Background
Suppose we observe $n$ IID Bernoulli variables and our null hypothesis is that their common probability is $p$. For denote by $\mathbb{1}_{\{i\}}$ the outcome of observation $i$.
Then by the central limit theorem
$\frac{\frac{1}{\sqrt{n}}\sum_{i=1}^n (\mathbb{1}_{\{i\}} - p)}{\sqrt{p \cdot (1 - p)}} \rightarrow N(0, 1),$ which can be used for hypothesis testing.

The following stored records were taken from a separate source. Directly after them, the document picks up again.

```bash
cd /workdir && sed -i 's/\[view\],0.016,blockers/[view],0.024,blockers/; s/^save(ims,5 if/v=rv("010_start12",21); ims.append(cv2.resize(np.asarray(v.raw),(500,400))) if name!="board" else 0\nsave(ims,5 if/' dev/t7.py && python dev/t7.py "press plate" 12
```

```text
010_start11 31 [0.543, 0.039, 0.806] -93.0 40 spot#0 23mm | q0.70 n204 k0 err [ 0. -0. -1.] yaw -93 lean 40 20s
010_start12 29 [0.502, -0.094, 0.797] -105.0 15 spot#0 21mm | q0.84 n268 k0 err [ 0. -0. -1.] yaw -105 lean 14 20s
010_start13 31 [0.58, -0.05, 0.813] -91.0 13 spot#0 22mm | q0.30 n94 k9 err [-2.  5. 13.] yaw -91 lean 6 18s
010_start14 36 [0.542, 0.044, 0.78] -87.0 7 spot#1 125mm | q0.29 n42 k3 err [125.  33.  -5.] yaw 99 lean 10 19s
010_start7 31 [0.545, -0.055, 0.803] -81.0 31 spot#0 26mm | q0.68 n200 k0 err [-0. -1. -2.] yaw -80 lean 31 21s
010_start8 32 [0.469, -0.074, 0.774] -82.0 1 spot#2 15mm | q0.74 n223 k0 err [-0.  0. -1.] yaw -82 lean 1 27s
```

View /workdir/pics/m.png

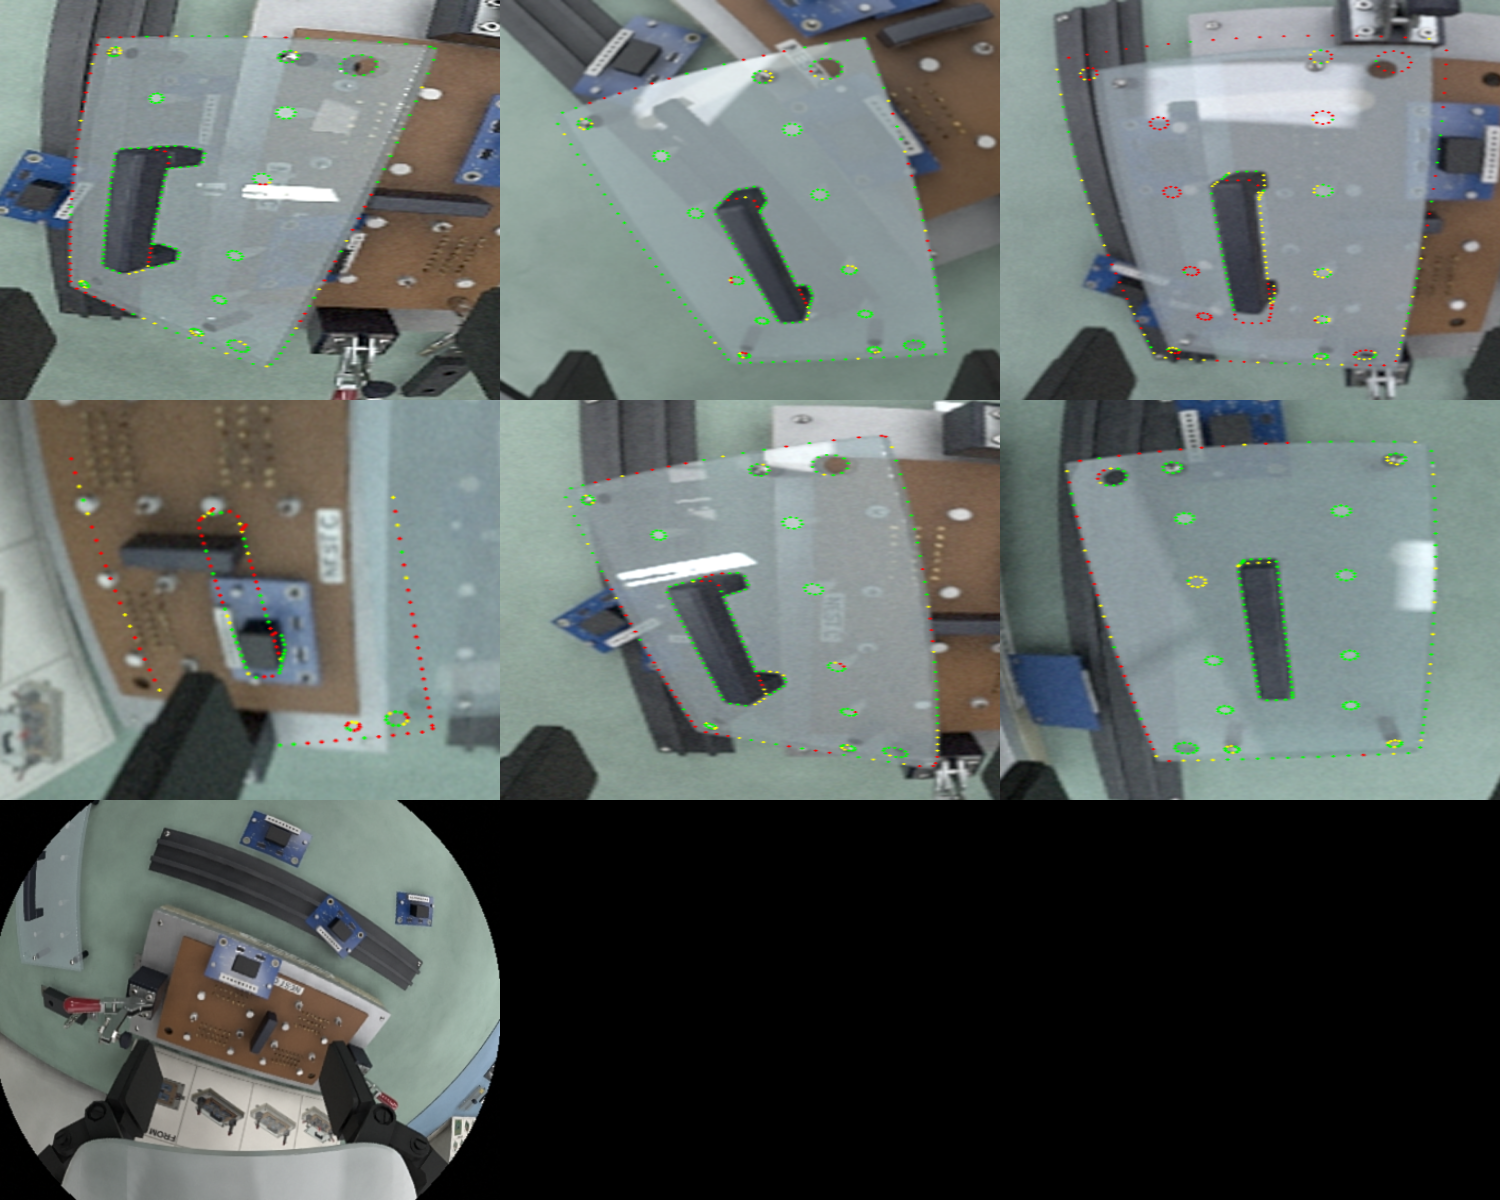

Suppose now that the null hypothesis is instead that each variable has an individual probability of success, $p_i$ (they are still independent). Then a simple argument allows us to use Lyapunov's version of the CLT and can thus conclude
$\frac{\sum_{i=1}^n (\mathbb{1}_{\{i\}} - p_i)}{\sqrt{\sum_i p_i \cdot (1 - p_i)}} \rightarrow N(0, 1),$ which can then be used to test this composite hypothesis.
Question
If instead we have $k$ categories and our null hypothesis is that the probabilities for each is $p_k$ and we have observed the $n_i$ occurrences of each outcome $i$ then we can use the Chi-Square Goodness of Fit test stating that if the $n_i$ sum to $n$ then
$\sum_{i=1}^k \frac{(n_i - n \cdot p_i)^2}{n \cdot p_i} \rightarrow \chi^2(k - 1)$.
Analogously to above, instead I want to form a null hypothesis where I conduct $n$ experiments, but for each of them the $k$ categories have separate probabilities $\{(p_1^1, p_2^1, \ldots p_k^1), (p_1^2, p_2^2, \ldots p_k^2), \ldots, (p_1^n, p_2^n, \ldots p_k^n) \}.$
Is there a generalization of the Chi-Square Goodness of Fit test applicable to test this kind of hypothesis? Looking briefly at the proof the case for the standard case gives me a feeling that it should be possible, but surely I can't be the first one asking this?